Zachary Taylor
President Zachary Taylor, a shrewd businessman and land speculator, owned a plantation near Baton Rouge that he called home after the 1820s.
Zachary Taylor, the twelfth president of the United States, served a mere sixteen months spanning the years 1849–50 before his untimely death in office. He was a planter and slaveholder based in Baton Rouge when he entered politics in the late 1840s, a time when northerners and southerners fiercely debated whether Western territories wrested from Mexico should be opened to slavery. Nicknamed “Old Rough and Ready,” before entering politics Taylor had a distinguished forty-year career in the United States Army, serving in the War of 1812, the Black Hawk War, and the Second Seminole War. When some southerners threatened secession, President Taylor stood firm and was prepared to hold the Union together by armed force rather than by compromise.
Taylor was born November 24, 1784, in Orange County, Virginia, to a prominent family of plantation owners. His father, Richard T. Taylor, an officer in the American Revolution, was rewarded for his service with a land grant near Louisville, Kentucky, where Zachary grew up. Although he received little formal education, Zachary Taylor was a shrewd businessman and land speculator who acquired several plantations, including one near Baton Rouge, which he called home after the 1820s. Taylor opposed the spread of slavery (but not slavery as an institution) and dissolution of the Union, but he largely kept his political beliefs to himself. His entry into the presidential race of 1848 struck many observers as a surprise.
His political accomplishments were few, but his military career was impressive and his personal life was full. In 1810, Taylor married Margaret Mackall Smith in Louisville. The couple had six children, including Sarah, who died of malaria shortly after marrying future Confederate President Jefferson Davis in 1835, and Richard, who became a Confederate general during the Civil War.
In 1808, Taylor was commissioned as first lieutenant and began a long military career in the US Army. He was stationed in New Orleans and Terre aux Boeufs, Louisiana, in 1809, but spent much of his service at forts along the frontier. During the War of 1812, Taylor fought Native Americans allied with the British in the Indiana and Illinois Territories, and was promoted to major. In 1820, Lieutenant Colonel Taylor was engaged in the construction of the Jackson Military Road, which connected Columbia, Tennessee, with Madisonville, Louisiana, with a spur from the Pearl River to Bay St. Louis, Mississippi, on the Gulf of Mexico. He found his troops ill fed and poorly supplied upon his arrival but organized the slender resources at his disposal to complete the project. From 1820 through 1821, Taylor was posted in Bay St. Louis and Natchitoches on the Red River, and established Fort Jessup at Shield’s Spring, Louisiana, which commanded the watersheds of the Red and Sabine Rivers.

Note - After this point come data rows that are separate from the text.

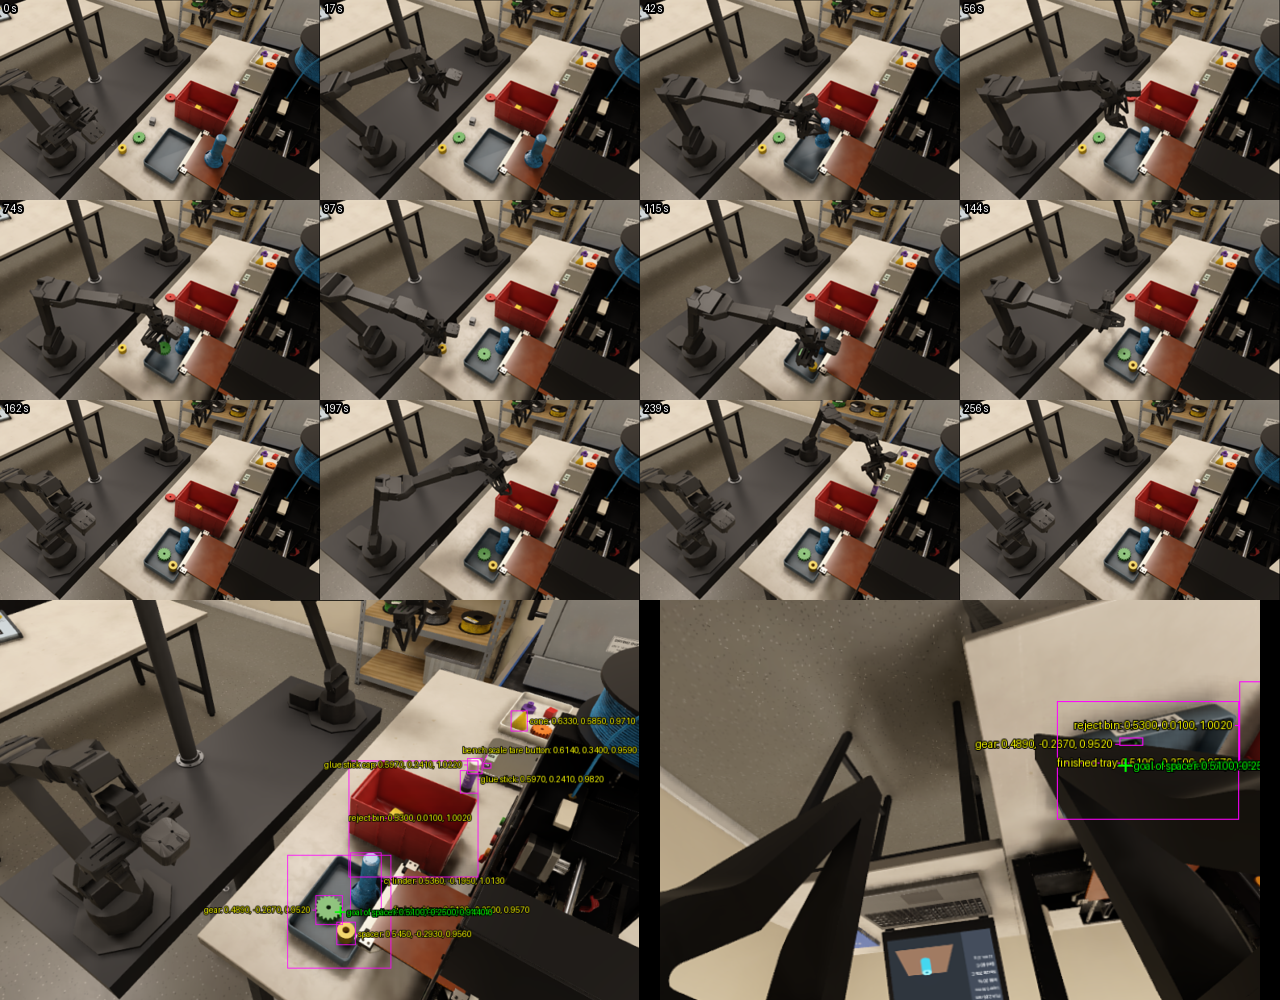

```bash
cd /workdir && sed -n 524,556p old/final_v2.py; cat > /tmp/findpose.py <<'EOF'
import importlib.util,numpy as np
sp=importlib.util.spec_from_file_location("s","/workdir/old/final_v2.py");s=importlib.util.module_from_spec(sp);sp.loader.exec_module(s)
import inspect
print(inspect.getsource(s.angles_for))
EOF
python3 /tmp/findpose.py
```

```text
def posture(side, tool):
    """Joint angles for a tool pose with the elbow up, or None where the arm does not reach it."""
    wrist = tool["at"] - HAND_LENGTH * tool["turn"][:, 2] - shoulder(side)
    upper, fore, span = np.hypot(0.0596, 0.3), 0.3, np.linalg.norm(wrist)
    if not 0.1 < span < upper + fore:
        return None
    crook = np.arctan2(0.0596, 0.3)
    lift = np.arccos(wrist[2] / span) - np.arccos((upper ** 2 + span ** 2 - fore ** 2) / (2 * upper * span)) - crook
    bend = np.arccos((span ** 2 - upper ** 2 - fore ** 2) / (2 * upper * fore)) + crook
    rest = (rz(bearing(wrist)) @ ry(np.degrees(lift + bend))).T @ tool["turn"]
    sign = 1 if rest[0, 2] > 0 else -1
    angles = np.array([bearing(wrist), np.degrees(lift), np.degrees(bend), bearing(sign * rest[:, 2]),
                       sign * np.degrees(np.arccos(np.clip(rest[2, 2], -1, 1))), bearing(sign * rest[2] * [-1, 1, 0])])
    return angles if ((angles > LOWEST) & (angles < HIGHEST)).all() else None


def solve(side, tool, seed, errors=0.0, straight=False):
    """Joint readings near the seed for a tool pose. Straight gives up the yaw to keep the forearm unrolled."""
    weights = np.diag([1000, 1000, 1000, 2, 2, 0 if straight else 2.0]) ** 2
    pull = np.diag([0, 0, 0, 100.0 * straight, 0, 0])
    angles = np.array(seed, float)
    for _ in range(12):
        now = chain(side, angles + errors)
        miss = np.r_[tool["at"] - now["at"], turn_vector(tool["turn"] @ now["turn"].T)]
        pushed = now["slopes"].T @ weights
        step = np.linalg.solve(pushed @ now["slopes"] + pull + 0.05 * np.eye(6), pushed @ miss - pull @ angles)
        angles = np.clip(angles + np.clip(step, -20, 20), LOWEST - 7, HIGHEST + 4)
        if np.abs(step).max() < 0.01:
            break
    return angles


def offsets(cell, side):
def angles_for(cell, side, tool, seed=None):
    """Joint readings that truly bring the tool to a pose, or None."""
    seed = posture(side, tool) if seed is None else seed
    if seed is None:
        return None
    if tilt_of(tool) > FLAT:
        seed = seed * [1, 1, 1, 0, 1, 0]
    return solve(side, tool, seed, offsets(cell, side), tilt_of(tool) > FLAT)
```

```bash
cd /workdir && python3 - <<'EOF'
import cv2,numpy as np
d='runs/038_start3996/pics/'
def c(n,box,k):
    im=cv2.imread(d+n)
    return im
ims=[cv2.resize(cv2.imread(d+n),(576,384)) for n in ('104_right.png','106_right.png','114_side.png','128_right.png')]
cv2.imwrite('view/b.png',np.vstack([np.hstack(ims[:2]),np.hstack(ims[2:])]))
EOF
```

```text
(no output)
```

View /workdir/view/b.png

By 1822, Taylor became commanding officer of Fort Robertson at Baton Rouge, which sat amid the prosperous sugar and cotton plantations of the Lower Mississippi, where he established a plantation even as his itinerant military career continued. He remained at Fort Robertson through the spring of 1824 and returned to Louisiana to command garrisons at New Orleans (1827–28 and 1831). During this time, he speculated in the farmlands of northern Louisiana and purchased a 380-acre plantation in Feliciana Parish, which he often rented and finally sold in 1849 before departing for the White House, along with the Cypress Grove plantation near Rodney, Mississippi. Taylor owned at least three hundred enslaved people in an era when only one percent of slave owners held more than one hundred people. Because Taylor was a largely absentee owner owing to his military service, his plantations were operated by overseers.
Taylor fought in the Black Hawk War (1832) and the Second Seminole War (1837). Promoted to brigadier general, Taylor was responsible for occupying Texas during the republic’s annexation by the United States and by 1846 had established his forces on the banks of the Rio Grande in preparation for the expected Mexican-American War. After the conflict erupted in the spring of 1846, Taylor, although outnumbered by the Mexican army, won victories at Palo Alto, Resaca de la Palma, Monterrey, and Veracruz. His leadership was instrumental in Mexico’s defeat. Lauded by the press as a war hero and savior of the republic, Taylor was promoted to major general and received a congressional commendation. He had become one of the most acclaimed men in America.
Taylor was persuaded to run as the Whig Party candidate for president in 1848 with Millard Fillmore as his running mate. Despite his affiliation, Taylor refused to be bound by the Whig platform. “I am not a party candidate, and if elected cannot be President of a party, but President of the whole people,” he said. Taylor defeated the Democratic candidate Lewis Cass and the Free Soil Party’s Martin Van Buren.
Mounting political turmoil over slavery and western expansion marked his tenure in the White House. Deference to Congress was Taylor’s guiding principal after his inauguration in 1849. Sixty-four years old when he assumed the Presidency, he was already an old man by the measure of his era and the strain of office wore on him. He did not survive his term. Taylor died on July 9, 1850, probably from severe gastroenteritis.